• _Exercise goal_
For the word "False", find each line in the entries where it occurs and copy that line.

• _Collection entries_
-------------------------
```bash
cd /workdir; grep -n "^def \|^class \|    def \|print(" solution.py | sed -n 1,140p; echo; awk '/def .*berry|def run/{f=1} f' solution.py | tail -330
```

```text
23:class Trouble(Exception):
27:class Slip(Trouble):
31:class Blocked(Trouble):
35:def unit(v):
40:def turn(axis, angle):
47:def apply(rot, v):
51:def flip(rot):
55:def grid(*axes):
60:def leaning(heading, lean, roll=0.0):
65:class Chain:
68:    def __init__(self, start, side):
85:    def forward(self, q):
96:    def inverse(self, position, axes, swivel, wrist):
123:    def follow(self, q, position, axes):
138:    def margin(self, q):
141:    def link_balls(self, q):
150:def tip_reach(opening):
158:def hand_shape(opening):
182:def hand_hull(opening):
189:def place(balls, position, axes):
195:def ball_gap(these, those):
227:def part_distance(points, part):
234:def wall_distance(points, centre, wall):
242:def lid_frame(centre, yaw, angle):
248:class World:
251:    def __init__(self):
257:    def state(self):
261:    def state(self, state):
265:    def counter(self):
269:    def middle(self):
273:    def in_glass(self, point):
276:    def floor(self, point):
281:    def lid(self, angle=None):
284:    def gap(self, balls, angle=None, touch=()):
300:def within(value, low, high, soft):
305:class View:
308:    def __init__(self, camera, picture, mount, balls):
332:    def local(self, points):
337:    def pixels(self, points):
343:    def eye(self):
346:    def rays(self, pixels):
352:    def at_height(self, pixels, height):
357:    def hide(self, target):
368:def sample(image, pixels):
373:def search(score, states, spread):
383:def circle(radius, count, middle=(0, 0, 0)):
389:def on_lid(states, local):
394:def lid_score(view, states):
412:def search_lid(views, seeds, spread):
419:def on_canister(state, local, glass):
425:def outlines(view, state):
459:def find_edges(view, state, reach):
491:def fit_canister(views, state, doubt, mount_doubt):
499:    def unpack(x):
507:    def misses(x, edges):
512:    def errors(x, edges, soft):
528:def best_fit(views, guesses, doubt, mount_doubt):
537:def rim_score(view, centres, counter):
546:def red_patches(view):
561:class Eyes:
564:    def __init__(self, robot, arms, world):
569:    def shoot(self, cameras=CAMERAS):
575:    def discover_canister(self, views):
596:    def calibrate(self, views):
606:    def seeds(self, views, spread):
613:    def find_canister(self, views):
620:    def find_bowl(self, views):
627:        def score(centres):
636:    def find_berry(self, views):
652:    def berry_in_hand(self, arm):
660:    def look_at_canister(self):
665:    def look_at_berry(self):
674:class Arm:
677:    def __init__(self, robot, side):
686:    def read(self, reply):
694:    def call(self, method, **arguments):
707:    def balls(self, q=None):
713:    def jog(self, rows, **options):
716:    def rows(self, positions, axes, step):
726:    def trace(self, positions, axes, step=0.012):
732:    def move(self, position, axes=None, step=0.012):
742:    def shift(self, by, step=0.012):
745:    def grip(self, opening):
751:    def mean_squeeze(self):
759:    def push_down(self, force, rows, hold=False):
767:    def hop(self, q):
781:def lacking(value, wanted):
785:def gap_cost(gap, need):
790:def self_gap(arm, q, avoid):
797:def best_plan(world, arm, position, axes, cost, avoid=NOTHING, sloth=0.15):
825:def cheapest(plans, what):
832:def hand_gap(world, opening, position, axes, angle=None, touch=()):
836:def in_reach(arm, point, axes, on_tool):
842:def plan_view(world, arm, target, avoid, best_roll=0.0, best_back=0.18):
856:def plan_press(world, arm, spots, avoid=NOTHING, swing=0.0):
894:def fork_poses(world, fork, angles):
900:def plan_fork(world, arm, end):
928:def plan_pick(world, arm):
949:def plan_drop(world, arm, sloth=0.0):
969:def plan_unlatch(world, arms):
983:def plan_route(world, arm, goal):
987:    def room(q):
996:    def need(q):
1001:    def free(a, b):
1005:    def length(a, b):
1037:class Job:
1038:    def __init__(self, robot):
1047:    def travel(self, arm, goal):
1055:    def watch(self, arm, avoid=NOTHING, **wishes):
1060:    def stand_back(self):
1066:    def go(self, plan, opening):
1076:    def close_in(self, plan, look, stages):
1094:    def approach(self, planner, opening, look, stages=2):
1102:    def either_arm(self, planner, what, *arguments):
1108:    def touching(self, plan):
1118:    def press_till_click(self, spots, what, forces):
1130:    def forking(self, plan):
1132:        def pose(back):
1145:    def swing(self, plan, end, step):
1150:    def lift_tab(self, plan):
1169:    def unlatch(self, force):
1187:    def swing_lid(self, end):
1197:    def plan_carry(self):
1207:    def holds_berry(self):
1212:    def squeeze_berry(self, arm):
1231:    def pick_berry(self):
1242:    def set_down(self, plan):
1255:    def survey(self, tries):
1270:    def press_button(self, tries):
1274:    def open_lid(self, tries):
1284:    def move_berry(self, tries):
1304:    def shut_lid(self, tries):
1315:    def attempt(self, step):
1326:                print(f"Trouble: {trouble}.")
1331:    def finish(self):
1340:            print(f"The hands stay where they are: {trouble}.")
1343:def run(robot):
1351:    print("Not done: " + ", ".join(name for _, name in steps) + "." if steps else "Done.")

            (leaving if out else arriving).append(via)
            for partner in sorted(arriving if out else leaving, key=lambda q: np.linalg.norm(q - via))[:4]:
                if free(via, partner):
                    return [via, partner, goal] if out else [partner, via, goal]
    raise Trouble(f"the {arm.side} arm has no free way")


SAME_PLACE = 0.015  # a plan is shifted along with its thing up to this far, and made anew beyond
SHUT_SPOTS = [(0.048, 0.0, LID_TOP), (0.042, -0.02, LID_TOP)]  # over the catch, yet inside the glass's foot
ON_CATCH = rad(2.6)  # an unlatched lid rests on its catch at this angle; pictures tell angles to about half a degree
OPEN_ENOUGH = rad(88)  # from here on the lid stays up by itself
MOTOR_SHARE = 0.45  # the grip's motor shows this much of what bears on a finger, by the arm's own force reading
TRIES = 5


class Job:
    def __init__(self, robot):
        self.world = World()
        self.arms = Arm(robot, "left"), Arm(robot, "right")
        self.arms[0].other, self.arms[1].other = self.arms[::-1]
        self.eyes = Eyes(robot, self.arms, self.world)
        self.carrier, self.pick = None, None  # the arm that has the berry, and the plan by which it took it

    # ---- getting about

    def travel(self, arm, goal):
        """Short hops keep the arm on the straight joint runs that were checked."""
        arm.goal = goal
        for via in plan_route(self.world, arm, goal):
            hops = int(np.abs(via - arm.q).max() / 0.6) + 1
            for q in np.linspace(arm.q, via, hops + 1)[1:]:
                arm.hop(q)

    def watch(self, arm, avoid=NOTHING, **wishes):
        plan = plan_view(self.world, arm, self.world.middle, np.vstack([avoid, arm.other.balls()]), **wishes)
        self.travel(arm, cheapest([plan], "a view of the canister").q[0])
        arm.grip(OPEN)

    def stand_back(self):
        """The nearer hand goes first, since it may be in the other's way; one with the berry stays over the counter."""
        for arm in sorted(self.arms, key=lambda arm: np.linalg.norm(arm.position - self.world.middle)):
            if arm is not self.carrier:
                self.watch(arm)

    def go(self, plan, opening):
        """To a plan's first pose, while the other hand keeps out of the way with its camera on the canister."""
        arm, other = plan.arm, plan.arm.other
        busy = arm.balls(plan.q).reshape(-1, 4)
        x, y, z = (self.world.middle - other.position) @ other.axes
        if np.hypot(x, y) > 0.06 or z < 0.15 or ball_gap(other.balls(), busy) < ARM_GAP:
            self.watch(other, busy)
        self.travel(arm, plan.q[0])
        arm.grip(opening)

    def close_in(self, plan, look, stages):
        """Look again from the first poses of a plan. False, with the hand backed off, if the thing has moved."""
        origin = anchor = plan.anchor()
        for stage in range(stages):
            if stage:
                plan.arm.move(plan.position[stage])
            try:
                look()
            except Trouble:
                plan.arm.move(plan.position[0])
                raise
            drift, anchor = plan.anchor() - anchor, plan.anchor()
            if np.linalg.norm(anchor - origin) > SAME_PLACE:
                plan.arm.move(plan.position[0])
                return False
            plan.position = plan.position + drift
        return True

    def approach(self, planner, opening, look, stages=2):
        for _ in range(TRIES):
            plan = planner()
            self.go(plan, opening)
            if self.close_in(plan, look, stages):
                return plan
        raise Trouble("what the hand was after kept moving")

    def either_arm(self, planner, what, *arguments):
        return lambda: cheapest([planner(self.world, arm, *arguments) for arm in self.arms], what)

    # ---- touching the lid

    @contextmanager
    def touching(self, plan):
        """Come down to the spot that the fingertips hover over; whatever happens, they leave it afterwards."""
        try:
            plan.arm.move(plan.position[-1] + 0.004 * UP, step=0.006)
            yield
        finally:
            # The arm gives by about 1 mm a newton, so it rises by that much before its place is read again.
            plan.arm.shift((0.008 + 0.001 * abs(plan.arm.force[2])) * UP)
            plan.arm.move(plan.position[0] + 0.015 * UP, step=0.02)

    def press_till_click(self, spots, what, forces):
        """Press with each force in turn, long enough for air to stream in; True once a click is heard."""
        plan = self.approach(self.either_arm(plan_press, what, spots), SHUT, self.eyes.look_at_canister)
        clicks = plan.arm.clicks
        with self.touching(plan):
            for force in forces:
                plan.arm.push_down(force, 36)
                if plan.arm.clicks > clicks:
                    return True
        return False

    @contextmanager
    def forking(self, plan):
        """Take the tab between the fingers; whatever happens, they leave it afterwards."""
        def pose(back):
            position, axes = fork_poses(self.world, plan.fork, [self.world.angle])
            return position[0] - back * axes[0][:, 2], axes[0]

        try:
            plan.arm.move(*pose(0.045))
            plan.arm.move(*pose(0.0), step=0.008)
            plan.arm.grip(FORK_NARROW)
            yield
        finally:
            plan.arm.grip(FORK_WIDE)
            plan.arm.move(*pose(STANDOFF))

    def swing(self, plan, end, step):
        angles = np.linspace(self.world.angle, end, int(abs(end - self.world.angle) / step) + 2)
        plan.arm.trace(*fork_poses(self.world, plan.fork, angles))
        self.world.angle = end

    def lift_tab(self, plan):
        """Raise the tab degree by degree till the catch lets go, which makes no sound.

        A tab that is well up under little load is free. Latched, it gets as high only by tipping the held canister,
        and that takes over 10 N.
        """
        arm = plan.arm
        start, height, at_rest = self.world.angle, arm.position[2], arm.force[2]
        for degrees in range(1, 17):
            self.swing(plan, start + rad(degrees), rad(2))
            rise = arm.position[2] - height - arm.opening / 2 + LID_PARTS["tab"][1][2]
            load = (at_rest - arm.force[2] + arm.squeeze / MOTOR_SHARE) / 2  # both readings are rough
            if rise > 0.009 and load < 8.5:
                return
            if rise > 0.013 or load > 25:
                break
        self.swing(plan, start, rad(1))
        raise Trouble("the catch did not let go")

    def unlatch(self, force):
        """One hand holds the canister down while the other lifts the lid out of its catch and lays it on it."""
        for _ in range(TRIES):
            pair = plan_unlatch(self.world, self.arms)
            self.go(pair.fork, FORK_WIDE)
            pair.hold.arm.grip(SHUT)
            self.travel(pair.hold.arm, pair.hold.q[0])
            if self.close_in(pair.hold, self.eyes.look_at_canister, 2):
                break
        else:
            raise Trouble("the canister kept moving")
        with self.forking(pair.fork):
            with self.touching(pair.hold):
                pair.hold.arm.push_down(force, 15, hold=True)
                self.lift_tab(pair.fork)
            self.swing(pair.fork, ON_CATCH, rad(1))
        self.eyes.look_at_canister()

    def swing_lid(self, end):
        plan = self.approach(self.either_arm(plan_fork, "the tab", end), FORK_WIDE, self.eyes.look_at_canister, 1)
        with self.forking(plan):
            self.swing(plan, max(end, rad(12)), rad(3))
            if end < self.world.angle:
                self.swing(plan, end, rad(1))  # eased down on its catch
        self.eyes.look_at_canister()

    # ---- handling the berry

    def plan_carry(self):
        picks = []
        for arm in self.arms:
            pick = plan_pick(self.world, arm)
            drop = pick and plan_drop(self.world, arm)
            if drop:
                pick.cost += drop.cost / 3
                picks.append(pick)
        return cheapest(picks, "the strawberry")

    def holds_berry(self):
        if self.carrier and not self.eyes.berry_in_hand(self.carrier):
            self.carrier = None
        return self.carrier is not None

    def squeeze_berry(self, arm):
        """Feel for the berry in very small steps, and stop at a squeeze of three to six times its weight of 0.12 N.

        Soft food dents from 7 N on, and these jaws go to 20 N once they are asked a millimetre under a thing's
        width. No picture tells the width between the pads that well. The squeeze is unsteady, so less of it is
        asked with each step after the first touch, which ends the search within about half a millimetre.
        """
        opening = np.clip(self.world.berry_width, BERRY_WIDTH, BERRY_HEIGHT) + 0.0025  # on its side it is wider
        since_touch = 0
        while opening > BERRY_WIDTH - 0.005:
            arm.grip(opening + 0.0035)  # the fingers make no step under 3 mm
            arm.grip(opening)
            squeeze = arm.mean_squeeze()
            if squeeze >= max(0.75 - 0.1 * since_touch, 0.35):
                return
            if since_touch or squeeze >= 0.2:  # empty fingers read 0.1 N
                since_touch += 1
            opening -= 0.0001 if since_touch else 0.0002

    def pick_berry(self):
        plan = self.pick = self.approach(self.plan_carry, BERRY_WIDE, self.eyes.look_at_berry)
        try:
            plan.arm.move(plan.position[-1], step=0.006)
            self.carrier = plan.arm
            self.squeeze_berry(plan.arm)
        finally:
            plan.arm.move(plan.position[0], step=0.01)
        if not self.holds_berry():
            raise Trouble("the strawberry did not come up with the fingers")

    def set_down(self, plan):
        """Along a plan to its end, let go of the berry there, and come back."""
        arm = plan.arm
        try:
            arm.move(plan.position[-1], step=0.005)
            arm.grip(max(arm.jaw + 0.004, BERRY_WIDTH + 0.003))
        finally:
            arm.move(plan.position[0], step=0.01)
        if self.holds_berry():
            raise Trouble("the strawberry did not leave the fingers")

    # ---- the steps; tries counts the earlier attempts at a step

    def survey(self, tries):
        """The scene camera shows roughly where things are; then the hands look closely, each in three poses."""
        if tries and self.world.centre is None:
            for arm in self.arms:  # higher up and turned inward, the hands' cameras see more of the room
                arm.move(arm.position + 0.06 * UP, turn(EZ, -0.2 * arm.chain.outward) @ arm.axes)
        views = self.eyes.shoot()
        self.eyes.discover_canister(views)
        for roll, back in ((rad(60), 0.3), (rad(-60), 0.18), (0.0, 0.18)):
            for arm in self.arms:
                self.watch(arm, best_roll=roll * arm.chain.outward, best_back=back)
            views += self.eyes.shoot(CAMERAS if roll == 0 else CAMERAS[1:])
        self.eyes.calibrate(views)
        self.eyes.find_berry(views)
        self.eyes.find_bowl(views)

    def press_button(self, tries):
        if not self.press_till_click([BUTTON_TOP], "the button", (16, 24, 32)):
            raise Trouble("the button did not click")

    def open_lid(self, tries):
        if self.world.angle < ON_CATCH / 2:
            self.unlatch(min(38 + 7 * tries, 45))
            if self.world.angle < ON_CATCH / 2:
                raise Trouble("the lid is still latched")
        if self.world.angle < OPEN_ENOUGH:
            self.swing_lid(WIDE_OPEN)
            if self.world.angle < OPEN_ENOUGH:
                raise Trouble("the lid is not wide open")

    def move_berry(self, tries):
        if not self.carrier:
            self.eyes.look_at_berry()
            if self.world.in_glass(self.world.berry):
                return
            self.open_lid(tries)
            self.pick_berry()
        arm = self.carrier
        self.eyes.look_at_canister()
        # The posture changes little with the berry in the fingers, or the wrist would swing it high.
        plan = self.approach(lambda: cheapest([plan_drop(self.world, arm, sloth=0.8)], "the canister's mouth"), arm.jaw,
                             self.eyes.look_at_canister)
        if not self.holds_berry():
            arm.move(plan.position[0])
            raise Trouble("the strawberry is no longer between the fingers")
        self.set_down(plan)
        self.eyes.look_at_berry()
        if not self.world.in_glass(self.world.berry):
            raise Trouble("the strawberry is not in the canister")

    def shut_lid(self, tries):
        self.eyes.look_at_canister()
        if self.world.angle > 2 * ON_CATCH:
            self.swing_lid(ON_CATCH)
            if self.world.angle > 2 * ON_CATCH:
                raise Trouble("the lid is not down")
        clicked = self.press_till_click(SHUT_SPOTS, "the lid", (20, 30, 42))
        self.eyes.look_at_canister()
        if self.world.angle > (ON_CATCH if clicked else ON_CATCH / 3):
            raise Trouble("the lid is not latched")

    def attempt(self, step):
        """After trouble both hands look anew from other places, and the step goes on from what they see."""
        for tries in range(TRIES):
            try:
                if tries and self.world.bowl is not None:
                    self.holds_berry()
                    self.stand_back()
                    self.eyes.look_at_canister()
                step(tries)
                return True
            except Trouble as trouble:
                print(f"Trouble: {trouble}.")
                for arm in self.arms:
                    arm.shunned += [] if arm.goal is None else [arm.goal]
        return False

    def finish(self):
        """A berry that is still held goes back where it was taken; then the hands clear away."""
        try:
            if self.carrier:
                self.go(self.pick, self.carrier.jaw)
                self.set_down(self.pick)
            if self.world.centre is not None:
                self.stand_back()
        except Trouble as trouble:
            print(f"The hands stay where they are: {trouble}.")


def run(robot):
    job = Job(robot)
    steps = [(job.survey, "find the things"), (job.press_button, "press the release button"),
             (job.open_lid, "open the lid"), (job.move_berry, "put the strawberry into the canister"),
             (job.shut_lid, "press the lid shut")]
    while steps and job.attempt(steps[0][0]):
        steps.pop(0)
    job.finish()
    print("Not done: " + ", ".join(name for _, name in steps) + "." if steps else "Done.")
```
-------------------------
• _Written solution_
759:    def push_down(self, force, rows, hold=False):
        """Look again from the first poses of a plan. False, with the hand backed off, if the thing has moved."""
                return False
        return False
        return False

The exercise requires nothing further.